Ah ok, I missed that you changed the handle to pointer conversion in new version too.
Now handle is not just an offset, but an actual pointer to lcore0 var, so all we have is to add
lcore_idx offset.
Makes sense, thanks for clarifying.
LGTM then.
 

> 
> > I understand that you expect it just never to happen (total size of all lcore vars never exceed 1MB), but still
> > I think we need to handle it in a some better way then just ignoring such possibility...
> > Might be RTE_VERIFY() at least?
> >
> 
> In this revision of the patch set, RTE_MAX_LCORE_VAR does not represent
> an upper bound for the sum of all lcore variables' size, but rather only
> the maximum size of a single lcore variable.
> 
> Variable alignment and size constraints are RTE_ASSERT()ed at the point
> of allocation. One could argue they should be RTE_VERIFY()-ed instead,
> since there aren't any performance constraints.
> 
> > As a more generic question - do we need to support LCORE_VAR for dlopen()s that could happen after rte_eal_init()
> > is called and LCORE threads were created?
> 
> Yes, allocations after rte_eal_init() (caused by dlopen() or otherwise)
> must be allowed imo, and are allowed. Otherwise applications sitting on
> top of DPDK can't use this facility.
> 
> > Because, if no, then we probably can make this construction much more flexible:
> > one buffer per LCORE, allocate on demand, etc.
> >
> 
> On-demand allocations are already supported, but one can't do free().
> That's why I've called what this module provide "static allocation",
> while it may be more appropriately described as "dynamic allocation
> without deallocation".
> 
> "True" dynamic memory allocation of per-lcore memory would be very
> useful, but is an entirely different beast in terms of complexity and
> (if to be usable in the packet processing fast path) performance
> requirements.
> 
> "True" dynamic memory allocation would also result in something less
> compact (at least if you use the usual pattern with a per-object heap
> header).
> 
> >> +		RTE_VERIFY(lcore_buffer != NULL);
> >> +
> >> +		offset = 0;
> >> +	}
> >> +
> >> +	handle = RTE_PTR_ADD(lcore_buffer, offset);
> >> +
> >> +	offset += size;
> >> +
> >> +	RTE_LCORE_VAR_FOREACH_VALUE(value, handle)
> >> +		memset(value, 0, size);
> >> +
> >> +	EAL_LOG(DEBUG, "Allocated %"PRIuPTR" bytes of per-lcore data with a "
> >> +		"%"PRIuPTR"-byte alignment", size, align);
> >> +
> >> +	return handle;
> >> +}
> >> +
> >> +void *
> >> +rte_lcore_var_alloc(size_t size, size_t align)
> >> +{
> >> +	/* Having the per-lcore buffer size aligned on cache lines
> >> +	 * assures as well as having the base pointer aligned on cache
> >> +	 * size assures that aligned offsets also translate to alipgned
> >> +	 * pointers across all values.
> >> +	 */
> >> +	RTE_BUILD_BUG_ON(RTE_MAX_LCORE_VAR % RTE_CACHE_LINE_SIZE != 0);
> >> +	RTE_ASSERT(align <= RTE_CACHE_LINE_SIZE);
> >> +	RTE_ASSERT(size <= RTE_MAX_LCORE_VAR);
> >> +
> >> +	/* '0' means asking for worst-case alignment requirements */
> >> +	if (align == 0)
> >> +		align = alignof(max_align_t);
> >> +
> >> +	RTE_ASSERT(rte_is_power_of_2(align));
> >> +
> >> +	return lcore_var_alloc(size, align);
> >> +}
  
Morten Brørup Sept. 2, 2024, 2:42 p.m.
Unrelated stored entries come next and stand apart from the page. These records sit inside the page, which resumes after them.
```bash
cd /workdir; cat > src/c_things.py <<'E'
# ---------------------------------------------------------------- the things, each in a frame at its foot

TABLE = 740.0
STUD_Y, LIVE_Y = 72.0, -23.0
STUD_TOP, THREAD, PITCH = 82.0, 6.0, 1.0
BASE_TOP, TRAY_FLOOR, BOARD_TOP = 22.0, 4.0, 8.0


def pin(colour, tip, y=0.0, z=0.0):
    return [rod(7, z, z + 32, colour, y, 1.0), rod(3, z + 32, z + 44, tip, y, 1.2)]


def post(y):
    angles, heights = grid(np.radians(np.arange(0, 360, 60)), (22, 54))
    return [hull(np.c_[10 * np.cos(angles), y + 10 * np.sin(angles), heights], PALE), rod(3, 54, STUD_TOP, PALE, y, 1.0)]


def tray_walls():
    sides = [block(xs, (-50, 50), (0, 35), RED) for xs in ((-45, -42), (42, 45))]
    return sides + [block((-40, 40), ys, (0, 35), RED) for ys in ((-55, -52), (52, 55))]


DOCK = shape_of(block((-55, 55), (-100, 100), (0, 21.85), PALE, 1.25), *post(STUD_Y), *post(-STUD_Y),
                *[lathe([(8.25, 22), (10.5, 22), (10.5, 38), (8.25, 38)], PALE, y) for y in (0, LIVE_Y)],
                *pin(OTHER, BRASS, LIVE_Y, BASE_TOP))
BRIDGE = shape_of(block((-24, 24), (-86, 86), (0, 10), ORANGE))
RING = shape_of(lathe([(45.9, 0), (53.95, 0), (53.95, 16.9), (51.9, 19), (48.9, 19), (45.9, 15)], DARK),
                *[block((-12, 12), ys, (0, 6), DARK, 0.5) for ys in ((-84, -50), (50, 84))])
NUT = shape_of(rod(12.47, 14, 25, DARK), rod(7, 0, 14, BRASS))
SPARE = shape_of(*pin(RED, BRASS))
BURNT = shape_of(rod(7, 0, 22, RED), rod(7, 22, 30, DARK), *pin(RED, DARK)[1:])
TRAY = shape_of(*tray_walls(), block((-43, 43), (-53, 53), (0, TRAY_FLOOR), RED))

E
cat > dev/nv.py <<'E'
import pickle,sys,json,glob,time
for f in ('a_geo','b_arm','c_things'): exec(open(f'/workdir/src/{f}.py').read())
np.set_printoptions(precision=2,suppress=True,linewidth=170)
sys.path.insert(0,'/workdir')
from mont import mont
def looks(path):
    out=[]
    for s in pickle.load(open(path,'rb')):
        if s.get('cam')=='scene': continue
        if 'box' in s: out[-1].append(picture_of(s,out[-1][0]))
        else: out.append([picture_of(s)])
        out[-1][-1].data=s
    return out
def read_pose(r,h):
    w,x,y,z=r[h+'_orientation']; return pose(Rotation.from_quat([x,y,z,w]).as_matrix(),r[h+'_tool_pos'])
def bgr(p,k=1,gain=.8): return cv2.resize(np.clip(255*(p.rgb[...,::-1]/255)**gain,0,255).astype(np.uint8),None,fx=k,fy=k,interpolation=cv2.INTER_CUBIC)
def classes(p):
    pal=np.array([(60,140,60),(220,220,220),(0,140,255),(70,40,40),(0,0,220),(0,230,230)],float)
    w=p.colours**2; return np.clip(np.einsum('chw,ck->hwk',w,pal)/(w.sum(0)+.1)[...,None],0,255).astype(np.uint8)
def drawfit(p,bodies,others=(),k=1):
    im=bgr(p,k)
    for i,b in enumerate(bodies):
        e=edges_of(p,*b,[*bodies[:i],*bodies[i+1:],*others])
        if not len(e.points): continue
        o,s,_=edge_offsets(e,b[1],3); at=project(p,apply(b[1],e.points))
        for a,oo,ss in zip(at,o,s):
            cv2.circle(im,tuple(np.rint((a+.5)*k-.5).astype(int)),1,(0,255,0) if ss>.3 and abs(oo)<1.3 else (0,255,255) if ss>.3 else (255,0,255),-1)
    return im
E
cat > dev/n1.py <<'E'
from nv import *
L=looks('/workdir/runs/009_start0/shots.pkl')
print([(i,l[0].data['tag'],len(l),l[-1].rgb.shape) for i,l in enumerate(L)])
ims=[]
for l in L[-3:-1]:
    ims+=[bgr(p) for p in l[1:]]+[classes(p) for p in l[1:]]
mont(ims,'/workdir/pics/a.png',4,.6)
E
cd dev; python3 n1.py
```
UTC | #4
> From: Mattias Rönnblom [mailto:mattias.ronnblom@ericsson.com]
> Sent: Monday, 6 May 2024 10.27
> 
> This RFC presents a new API <rte_lcore_var.h> for static per-lcore id
> data allocation.
> 
> Please refer to the <rte_lcore_var.h> API documentation for both a
> rationale for this new API, and a comparison to the alternatives
> available.
> 
> The adoption of this API would affect many different DPDK modules, but
> the author updated only a few, mostly to serve as examples in this
> RFC, and to iron out some, but surely not all, wrinkles in the API.
> 
> The question on how to best allocate static per-lcore memory has been
> up several times on the dev mailing list, for example in the thread on
> "random: use per lcore state" RFC by Stephen Hemminger.
> 
> Lcore variables are surely not the answer to all your per-lcore-data
> needs, since it only allows for more-or-less static allocation. In the
> author's opinion, it does however provide a reasonably simple and
> clean and seemingly very much performant solution to a real problem.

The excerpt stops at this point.